Graças à outorga constitucional, nos filiamos à corrente tricotômica. Já dissemos que cabe ao CTN (União como legisladora nacional em 1966, normas recepcionadas até hoje) dispor sobre tantas matérias e unificar as normas gerais. Não se trata de ferir o pacto federativo (tolhendo a competência dos Estados e Municípios), pois a própria Constituição autorizou a legislar dessa forma. É ela quem fornece o critério para a divisão de competências.

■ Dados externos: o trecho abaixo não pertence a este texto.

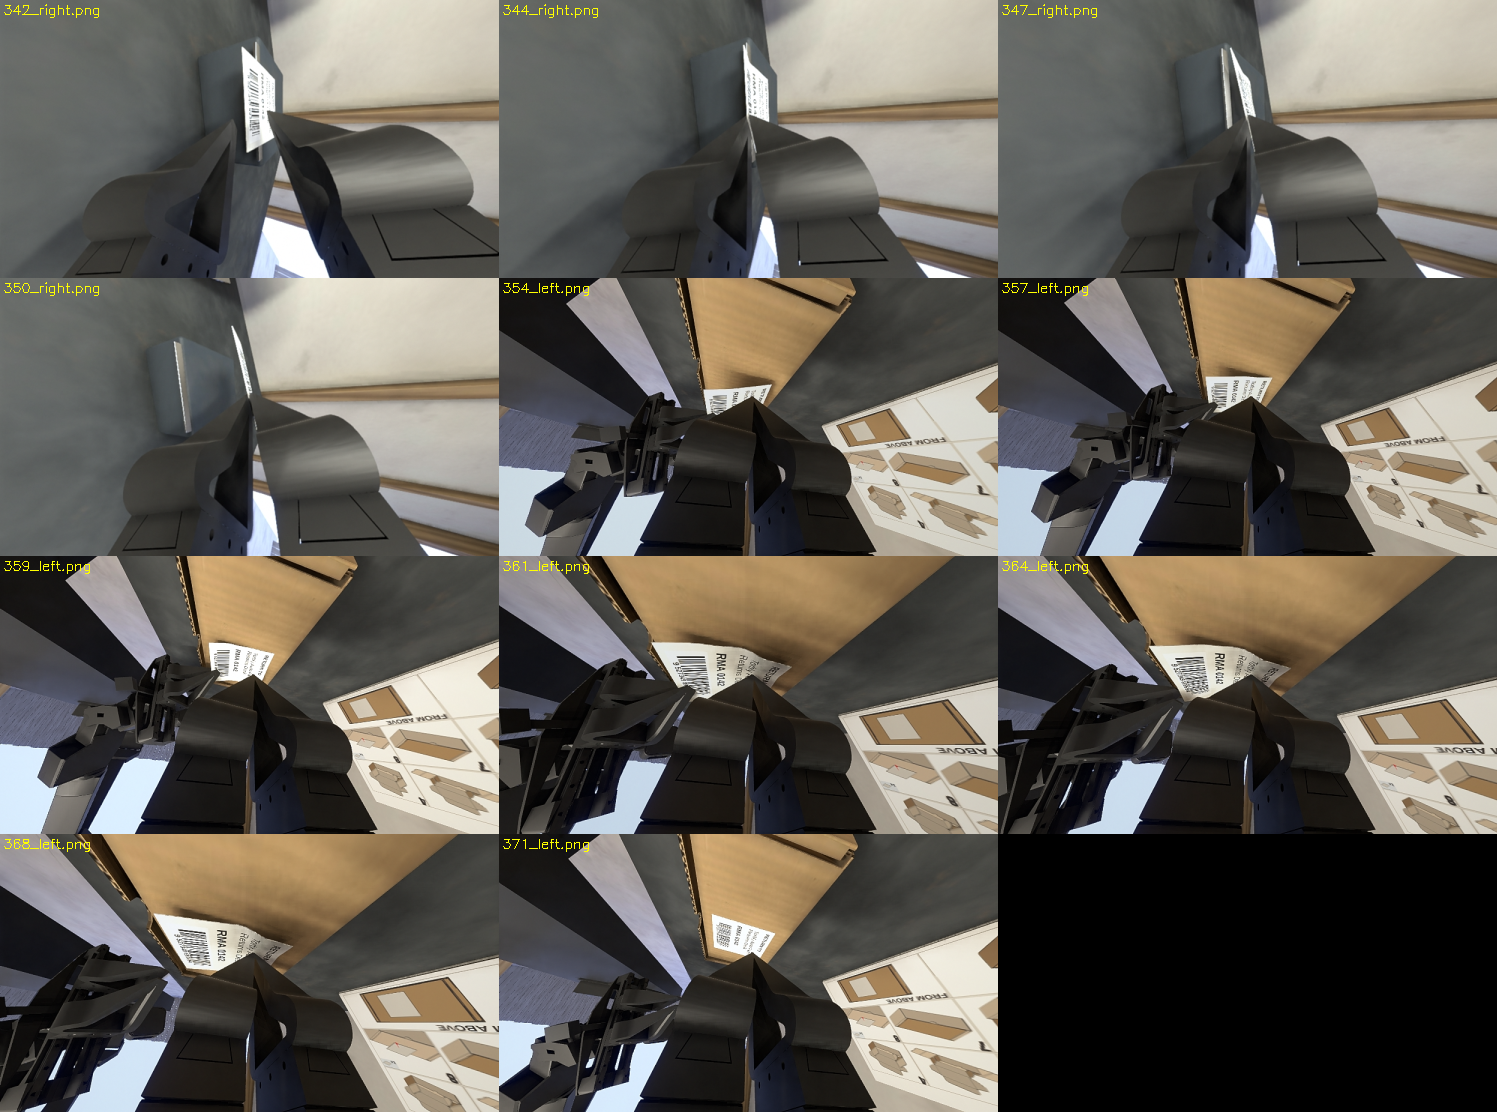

O inciso III do art. 146 da CF tem autonomia relativamente aos incisos I e II. Eurico de Santi entende que isto não arranha o pacto federativo, como querem aqueles que levam em consideração apenas os incisos I e II do art. 146. “Pelo contrário, funciona como expediente demarcador desse pacto, posto que, com sua generalidade, além de uniformizar a legislação, evitando eventuais conflitos interpretativos entre as pessoas políticas, garante o postulado da isonomia entre União, Estados, Distrito Federal e Municípios.”110 Normas gerais são, portanto, exatamente as escritas no inciso III do art. 146. Por conseguinte, entendemos que tais acréscimos da EC 42/2003 não padecem do vício da inconstitucionalidade.